Living according to the precepts of the middle way may not be enough to preclude rebirth but would ensure a better rebirth than otherwise. The existence of deity was not central to the discussion of social behaviour. The kernel of the Buddha’s teaching drew on causality to explain the human condition and proposed the practice of the middle way as a partial solution. There was no immortal soul therefore impermanence was pervasive. The Buddhist dhamma was the universal ethic of family and community privileging non-violence, tolerance and respect for the individual. These values applied equally to all since they assumed the equality of all and the inter-connection of all sentient beings. The ethic was encapsulated in conduct towards various social categories such as parents, friends, teachers and those for whom the individual worked and those who worked for the individual.

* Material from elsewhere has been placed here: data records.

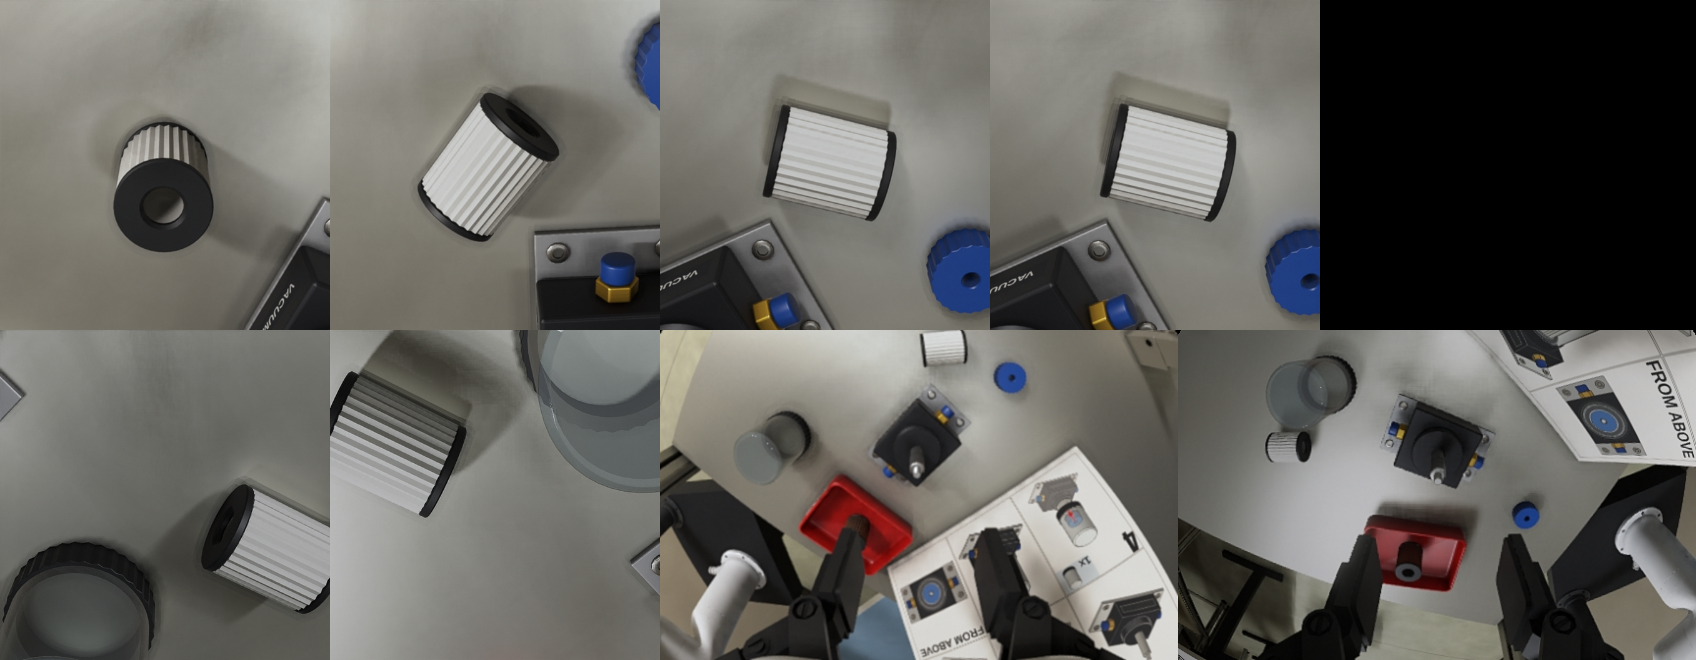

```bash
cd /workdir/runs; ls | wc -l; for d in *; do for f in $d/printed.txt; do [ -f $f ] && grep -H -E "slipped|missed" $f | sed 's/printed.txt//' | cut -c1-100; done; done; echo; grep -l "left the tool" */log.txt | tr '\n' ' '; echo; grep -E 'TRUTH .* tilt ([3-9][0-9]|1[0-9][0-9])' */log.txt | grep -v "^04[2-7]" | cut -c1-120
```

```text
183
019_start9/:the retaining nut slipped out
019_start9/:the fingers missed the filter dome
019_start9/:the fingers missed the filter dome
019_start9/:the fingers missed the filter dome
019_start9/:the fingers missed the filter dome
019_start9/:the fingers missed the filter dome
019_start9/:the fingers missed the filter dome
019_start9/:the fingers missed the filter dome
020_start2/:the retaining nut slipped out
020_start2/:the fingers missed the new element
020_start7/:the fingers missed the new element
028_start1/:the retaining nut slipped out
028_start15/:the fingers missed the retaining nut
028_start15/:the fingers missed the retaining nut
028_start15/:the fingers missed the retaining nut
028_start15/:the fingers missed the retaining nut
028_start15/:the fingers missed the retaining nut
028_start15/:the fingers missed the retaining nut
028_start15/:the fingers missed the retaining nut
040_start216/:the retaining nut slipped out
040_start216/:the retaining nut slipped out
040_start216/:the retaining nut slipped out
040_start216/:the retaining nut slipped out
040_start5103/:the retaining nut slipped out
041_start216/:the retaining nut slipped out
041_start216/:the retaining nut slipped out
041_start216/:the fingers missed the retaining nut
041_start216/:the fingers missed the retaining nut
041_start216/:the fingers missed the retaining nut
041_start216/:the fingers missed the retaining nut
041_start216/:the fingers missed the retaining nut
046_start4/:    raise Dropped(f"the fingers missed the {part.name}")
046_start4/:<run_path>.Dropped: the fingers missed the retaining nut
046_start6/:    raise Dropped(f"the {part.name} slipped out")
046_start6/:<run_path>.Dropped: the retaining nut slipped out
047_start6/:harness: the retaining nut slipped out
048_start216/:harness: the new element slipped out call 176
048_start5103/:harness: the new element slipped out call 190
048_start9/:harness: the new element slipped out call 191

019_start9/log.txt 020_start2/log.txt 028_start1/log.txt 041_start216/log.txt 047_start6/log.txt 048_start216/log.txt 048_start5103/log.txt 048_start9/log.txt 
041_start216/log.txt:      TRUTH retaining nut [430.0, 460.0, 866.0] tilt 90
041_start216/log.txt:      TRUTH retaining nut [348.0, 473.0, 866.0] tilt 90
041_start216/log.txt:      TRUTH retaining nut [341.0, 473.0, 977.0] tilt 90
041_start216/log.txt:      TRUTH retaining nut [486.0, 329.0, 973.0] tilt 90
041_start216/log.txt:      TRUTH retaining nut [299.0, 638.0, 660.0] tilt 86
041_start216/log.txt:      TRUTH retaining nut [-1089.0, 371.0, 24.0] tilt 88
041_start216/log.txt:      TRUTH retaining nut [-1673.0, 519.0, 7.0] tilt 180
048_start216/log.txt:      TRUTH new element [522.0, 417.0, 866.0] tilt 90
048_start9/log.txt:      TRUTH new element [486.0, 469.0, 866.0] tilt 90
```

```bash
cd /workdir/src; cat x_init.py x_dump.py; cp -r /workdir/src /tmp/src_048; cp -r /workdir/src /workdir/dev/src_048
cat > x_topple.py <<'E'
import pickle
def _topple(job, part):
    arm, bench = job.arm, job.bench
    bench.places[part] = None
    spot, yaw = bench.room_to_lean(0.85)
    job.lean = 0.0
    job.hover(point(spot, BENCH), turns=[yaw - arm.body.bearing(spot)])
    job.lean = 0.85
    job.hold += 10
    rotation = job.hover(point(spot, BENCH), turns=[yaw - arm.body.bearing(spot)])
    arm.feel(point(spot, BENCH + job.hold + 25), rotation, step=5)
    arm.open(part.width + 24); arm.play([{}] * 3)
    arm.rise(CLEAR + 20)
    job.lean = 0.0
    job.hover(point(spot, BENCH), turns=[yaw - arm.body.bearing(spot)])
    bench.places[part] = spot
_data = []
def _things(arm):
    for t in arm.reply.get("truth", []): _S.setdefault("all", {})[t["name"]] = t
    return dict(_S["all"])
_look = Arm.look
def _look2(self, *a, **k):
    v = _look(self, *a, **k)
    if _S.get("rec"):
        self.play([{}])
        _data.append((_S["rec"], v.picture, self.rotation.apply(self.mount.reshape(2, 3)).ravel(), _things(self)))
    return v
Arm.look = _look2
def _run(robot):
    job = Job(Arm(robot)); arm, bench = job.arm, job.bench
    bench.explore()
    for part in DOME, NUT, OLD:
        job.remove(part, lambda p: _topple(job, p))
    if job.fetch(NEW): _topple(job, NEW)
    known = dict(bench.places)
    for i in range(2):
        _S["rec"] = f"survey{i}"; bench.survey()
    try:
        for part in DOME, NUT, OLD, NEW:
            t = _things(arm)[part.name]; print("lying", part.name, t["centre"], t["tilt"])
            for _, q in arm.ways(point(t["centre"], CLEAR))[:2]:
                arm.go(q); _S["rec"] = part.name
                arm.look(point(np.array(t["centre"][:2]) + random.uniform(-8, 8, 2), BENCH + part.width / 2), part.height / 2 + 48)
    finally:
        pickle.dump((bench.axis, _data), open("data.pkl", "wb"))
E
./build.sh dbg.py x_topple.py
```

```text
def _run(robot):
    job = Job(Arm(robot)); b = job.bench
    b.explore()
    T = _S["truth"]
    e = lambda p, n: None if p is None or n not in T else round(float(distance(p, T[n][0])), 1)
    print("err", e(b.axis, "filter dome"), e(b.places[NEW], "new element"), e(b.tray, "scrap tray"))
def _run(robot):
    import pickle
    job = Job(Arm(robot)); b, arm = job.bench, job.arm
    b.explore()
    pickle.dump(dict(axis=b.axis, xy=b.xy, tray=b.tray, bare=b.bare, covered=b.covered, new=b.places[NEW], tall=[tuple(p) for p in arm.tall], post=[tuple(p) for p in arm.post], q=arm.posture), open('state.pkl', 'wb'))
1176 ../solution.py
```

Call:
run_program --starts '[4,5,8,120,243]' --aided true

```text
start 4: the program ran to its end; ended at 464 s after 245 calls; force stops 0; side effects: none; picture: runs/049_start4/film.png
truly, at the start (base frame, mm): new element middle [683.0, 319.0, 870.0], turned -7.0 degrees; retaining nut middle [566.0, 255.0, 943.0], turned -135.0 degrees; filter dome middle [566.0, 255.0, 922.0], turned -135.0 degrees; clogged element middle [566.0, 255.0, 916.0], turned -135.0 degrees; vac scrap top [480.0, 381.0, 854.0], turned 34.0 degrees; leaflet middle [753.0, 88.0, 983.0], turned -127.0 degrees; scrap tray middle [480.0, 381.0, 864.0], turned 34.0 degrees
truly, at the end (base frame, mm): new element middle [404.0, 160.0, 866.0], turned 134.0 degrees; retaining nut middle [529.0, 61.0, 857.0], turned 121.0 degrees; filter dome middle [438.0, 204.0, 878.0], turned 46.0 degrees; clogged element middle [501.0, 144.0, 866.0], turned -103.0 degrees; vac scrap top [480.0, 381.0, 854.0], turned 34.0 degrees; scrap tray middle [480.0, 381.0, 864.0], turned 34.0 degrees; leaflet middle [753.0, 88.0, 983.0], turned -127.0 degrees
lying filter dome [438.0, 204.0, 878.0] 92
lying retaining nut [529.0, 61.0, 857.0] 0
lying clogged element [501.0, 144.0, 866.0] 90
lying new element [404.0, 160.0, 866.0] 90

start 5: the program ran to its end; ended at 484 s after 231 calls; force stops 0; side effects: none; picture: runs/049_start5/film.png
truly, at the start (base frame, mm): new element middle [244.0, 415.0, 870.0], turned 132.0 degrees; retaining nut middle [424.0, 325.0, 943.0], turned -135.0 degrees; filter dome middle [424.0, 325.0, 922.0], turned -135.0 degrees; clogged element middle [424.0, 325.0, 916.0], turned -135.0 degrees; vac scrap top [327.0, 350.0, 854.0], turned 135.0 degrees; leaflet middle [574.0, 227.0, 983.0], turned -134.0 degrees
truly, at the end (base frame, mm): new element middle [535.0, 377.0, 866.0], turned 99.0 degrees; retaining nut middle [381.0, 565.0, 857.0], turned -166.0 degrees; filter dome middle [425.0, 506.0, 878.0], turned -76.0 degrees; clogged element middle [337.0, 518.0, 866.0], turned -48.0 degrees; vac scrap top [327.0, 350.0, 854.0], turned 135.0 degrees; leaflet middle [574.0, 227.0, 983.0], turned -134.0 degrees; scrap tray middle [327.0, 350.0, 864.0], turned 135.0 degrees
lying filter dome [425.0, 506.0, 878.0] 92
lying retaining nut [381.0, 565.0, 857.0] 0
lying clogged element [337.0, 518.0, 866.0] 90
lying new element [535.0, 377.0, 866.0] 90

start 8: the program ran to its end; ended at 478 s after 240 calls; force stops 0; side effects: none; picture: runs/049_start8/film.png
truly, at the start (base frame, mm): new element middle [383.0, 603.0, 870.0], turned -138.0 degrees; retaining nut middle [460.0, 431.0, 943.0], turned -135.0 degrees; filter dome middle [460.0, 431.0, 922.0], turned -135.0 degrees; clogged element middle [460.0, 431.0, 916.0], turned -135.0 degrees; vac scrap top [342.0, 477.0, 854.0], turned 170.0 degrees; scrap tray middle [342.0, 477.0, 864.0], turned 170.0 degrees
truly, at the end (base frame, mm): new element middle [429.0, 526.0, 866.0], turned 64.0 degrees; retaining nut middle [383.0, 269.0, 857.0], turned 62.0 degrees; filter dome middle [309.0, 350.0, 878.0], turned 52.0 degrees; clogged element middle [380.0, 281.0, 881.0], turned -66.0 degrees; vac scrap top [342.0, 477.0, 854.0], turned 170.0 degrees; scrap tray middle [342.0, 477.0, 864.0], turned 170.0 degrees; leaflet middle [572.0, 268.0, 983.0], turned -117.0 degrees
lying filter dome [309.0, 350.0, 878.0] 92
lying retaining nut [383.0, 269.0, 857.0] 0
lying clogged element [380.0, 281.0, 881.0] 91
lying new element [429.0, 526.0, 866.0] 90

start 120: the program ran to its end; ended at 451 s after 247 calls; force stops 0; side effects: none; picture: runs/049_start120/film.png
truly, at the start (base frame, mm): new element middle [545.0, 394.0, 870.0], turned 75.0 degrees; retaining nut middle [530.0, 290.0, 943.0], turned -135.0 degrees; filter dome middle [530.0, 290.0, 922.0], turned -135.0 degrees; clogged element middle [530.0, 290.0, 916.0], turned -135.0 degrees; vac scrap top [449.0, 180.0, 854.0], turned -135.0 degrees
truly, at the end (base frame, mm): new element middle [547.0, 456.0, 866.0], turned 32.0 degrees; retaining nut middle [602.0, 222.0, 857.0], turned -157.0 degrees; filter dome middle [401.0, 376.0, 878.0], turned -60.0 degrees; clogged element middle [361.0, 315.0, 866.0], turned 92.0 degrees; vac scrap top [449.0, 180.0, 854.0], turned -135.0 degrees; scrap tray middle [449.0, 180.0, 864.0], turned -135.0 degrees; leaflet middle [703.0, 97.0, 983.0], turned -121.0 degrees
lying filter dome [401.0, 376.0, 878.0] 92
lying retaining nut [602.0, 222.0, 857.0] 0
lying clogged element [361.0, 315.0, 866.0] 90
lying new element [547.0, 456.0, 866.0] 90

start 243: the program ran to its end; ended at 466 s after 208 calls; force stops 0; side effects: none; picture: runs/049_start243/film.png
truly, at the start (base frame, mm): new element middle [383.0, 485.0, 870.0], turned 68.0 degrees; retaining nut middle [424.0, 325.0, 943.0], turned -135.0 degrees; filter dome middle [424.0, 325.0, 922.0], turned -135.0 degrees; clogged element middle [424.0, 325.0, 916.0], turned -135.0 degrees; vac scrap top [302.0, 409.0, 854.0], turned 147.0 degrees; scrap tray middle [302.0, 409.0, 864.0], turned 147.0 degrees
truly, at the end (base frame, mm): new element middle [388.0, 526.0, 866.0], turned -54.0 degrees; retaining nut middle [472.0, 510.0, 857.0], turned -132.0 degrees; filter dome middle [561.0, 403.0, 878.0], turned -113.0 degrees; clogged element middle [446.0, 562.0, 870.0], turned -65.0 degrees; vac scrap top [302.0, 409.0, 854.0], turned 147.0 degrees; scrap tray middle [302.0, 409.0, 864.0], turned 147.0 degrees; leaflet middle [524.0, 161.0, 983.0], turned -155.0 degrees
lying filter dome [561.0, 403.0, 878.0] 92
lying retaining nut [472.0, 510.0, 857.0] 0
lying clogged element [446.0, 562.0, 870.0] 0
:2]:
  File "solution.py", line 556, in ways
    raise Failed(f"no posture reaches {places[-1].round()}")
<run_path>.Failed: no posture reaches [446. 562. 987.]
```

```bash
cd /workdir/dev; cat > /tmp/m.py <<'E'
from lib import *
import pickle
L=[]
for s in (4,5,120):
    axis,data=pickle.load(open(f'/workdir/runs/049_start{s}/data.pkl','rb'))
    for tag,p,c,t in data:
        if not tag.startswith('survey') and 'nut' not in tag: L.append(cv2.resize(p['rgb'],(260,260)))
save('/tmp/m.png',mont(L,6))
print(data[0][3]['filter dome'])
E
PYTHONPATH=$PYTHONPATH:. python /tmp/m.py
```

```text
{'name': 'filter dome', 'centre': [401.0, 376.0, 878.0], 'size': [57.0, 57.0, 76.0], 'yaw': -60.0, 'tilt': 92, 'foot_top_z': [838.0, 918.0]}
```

             The explanation in Buddhist sources of how political authority and the state came about reflects the same concerns. The utopian beginnings of human society gradually gave way to a dystopia. This was caused by the emergence of families as discrete social units and by their claims to private property. It eventually became necessary for people to elect one among them to ensure protection from mutual greed and to enforce the laws that were applicable to all. The mutual interdependence of temporal and spiritual power is rejected by the early Buddhist tradition. In later centuries the Buddhist Order, the Sangha, negotiated with those that wielded political power to establish its own authority. This was not the equivalent of a Church since it was technically the community of Buddhist monks, with no intervention of deity. The upholding of dhamma was said to be the most important duty of the ruler and even of the universal monarch—the chakravartin. An attempt was made at propagating some of these ideas by the Mauryan emperor Ashoka but at the level of imperial polity it did not survive his reign in any direct way. Nevertheless, it has been viewed as a threat to the Brahmanical vision of society. The appeal of the Buddhist ethic was maximally to the householder, perhaps the most effective patron of Buddhism. Equality was assumed since wealth was acquired through labour, effort and righteous means. The ruler had to provide sustenance for the poor apart from ensuring good administration and general prosperity. It is also significant that Buddhism and Jainism acknowledged the right of women to become nuns. This was not absolute freedom but at least it permitted a way of life alternate to the conventional one. The frequency of donations at Buddhist places of worship, by nuns and by women donors, often on behalf of their families, would suggest that they had more freedom than just the choice of joining the Order.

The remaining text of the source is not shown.